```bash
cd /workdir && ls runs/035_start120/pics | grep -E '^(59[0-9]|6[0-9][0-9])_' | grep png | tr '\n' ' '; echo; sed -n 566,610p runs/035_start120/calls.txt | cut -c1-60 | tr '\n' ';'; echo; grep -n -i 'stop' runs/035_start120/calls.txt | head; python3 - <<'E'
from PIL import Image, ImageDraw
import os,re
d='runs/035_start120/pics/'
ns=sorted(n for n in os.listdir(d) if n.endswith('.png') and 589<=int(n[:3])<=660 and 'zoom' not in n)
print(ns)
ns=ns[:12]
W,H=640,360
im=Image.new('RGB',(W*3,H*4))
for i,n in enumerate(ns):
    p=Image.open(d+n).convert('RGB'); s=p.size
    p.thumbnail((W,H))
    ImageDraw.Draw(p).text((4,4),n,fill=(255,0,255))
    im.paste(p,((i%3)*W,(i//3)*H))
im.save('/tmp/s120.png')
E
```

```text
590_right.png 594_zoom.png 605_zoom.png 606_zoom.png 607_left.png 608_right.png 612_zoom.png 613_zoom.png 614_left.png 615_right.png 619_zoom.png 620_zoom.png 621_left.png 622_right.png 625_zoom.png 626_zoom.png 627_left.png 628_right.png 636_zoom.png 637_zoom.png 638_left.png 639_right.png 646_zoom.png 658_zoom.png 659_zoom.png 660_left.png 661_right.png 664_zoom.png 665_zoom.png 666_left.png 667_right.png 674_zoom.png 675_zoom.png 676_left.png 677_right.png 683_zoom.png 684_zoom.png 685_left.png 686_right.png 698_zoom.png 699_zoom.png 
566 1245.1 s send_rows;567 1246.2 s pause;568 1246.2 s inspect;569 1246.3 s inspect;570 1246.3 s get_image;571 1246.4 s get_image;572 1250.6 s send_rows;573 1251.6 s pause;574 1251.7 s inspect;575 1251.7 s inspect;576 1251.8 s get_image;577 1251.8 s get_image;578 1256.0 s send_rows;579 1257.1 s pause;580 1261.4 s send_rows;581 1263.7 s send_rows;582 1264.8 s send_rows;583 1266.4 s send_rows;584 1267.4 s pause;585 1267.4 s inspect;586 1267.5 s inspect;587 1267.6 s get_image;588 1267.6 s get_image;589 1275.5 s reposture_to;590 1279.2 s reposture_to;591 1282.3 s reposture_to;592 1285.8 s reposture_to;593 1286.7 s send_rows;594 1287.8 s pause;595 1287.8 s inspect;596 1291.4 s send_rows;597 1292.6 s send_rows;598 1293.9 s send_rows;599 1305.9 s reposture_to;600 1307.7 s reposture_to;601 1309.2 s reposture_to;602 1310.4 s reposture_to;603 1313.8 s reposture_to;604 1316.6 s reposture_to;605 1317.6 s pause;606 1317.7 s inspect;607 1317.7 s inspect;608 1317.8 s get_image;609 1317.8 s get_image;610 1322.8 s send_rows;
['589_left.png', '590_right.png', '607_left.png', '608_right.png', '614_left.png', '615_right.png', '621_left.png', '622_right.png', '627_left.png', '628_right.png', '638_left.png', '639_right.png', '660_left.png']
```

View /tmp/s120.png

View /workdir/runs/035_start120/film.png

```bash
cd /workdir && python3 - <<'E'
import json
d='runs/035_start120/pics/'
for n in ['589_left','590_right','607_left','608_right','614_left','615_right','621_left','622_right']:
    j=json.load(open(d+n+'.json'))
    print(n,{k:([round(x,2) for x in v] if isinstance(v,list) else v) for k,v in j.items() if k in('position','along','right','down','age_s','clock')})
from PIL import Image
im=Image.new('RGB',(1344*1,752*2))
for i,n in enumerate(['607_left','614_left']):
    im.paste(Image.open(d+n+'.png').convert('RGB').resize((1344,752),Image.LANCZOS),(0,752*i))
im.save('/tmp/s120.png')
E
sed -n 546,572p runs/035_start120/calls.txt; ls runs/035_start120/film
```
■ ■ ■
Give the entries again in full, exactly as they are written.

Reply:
```bash
cd /workdir && ls runs/035_start120/pics | grep -E '^(59[0-9]|6[0-9][0-9])_' | grep png | tr '\n' ' '; echo; sed -n 566,610p runs/035_start120/calls.txt | cut -c1-60 | tr '\n' ';'; echo; grep -n -i 'stop' runs/035_start120/calls.txt | head; python3 - <<'E'
from PIL import Image, ImageDraw
import os,re
d='runs/035_start120/pics/'
ns=sorted(n for n in os.listdir(d) if n.endswith('.png') and 589<=int(n[:3])<=660 and 'zoom' not in n)
print(ns)
ns=ns[:12]
W,H=640,360
im=Image.new('RGB',(W*3,H*4))
for i,n in enumerate(ns):
    p=Image.open(d+n).convert('RGB'); s=p.size
    p.thumbnail((W,H))
    ImageDraw.Draw(p).text((4,4),n,fill=(255,0,255))
    im.paste(p,((i%3)*W,(i//3)*H))
im.save('/tmp/s120.png')
E
```

```text
590_right.png 594_zoom.png 605_zoom.png 606_zoom.png 607_left.png 608_right.png 612_zoom.png 613_zoom.png 614_left.png 615_right.png 619_zoom.png 620_zoom.png 621_left.png 622_right.png 625_zoom.png 626_zoom.png 627_left.png 628_right.png 636_zoom.png 637_zoom.png 638_left.png 639_right.png 646_zoom.png 658_zoom.png 659_zoom.png 660_left.png 661_right.png 664_zoom.png 665_zoom.png 666_left.png 667_right.png 674_zoom.png 675_zoom.png 676_left.png 677_right.png 683_zoom.png 684_zoom.png 685_left.png 686_right.png 698_zoom.png 699_zoom.png 
566 1245.1 s send_rows;567 1246.2 s pause;568 1246.2 s inspect;569 1246.3 s inspect;570 1246.3 s get_image;571 1246.4 s get_image;572 1250.6 s send_rows;573 1251.6 s pause;574 1251.7 s inspect;575 1251.7 s inspect;576 1251.8 s get_image;577 1251.8 s get_image;578 1256.0 s send_rows;579 1257.1 s pause;580 1261.4 s send_rows;581 1263.7 s send_rows;582 1264.8 s send_rows;583 1266.4 s send_rows;584 1267.4 s pause;585 1267.4 s inspect;586 1267.5 s inspect;587 1267.6 s get_image;588 1267.6 s get_image;589 1275.5 s reposture_to;590 1279.2 s reposture_to;591 1282.3 s reposture_to;592 1285.8 s reposture_to;593 1286.7 s send_rows;594 1287.8 s pause;595 1287.8 s inspect;596 1291.4 s send_rows;597 1292.6 s send_rows;598 1293.9 s send_rows;599 1305.9 s reposture_to;600 1307.7 s reposture_to;601 1309.2 s reposture_to;602 1310.4 s reposture_to;603 1313.8 s reposture_to;604 1316.6 s reposture_to;605 1317.6 s pause;606 1317.7 s inspect;607 1317.7 s inspect;608 1317.8 s get_image;609 1317.8 s get_image;610 1322.8 s send_rows;
['589_left.png', '590_right.png', '607_left.png', '608_right.png', '614_left.png', '615_right.png', '621_left.png', '622_right.png', '627_left.png', '628_right.png', '638_left.png', '639_right.png', '660_left.png']
```

View /tmp/s120.png

View /workdir/runs/035_start120/film.png

```bash
cd /workdir && python3 - <<'E'
import json
d='runs/035_start120/pics/'
for n in ['589_left','590_right','607_left','608_right','614_left','615_right','621_left','622_right']:
    j=json.load(open(d+n+'.json'))
    print(n,{k:([round(x,2) for x in v] if isinstance(v,list) else v) for k,v in j.items() if k in('position','along','right','down','age_s','clock')})
from PIL import Image
im=Image.new('RGB',(1344*1,752*2))
for i,n in enumerate(['607_left','614_left']):
    im.paste(Image.open(d+n+'.png').convert('RGB').resize((1344,752),Image.LANCZOS),(0,752*i))
im.save('/tmp/s120.png')
E
sed -n 546,572p runs/035_start120/calls.txt; ls runs/035_start120/film
```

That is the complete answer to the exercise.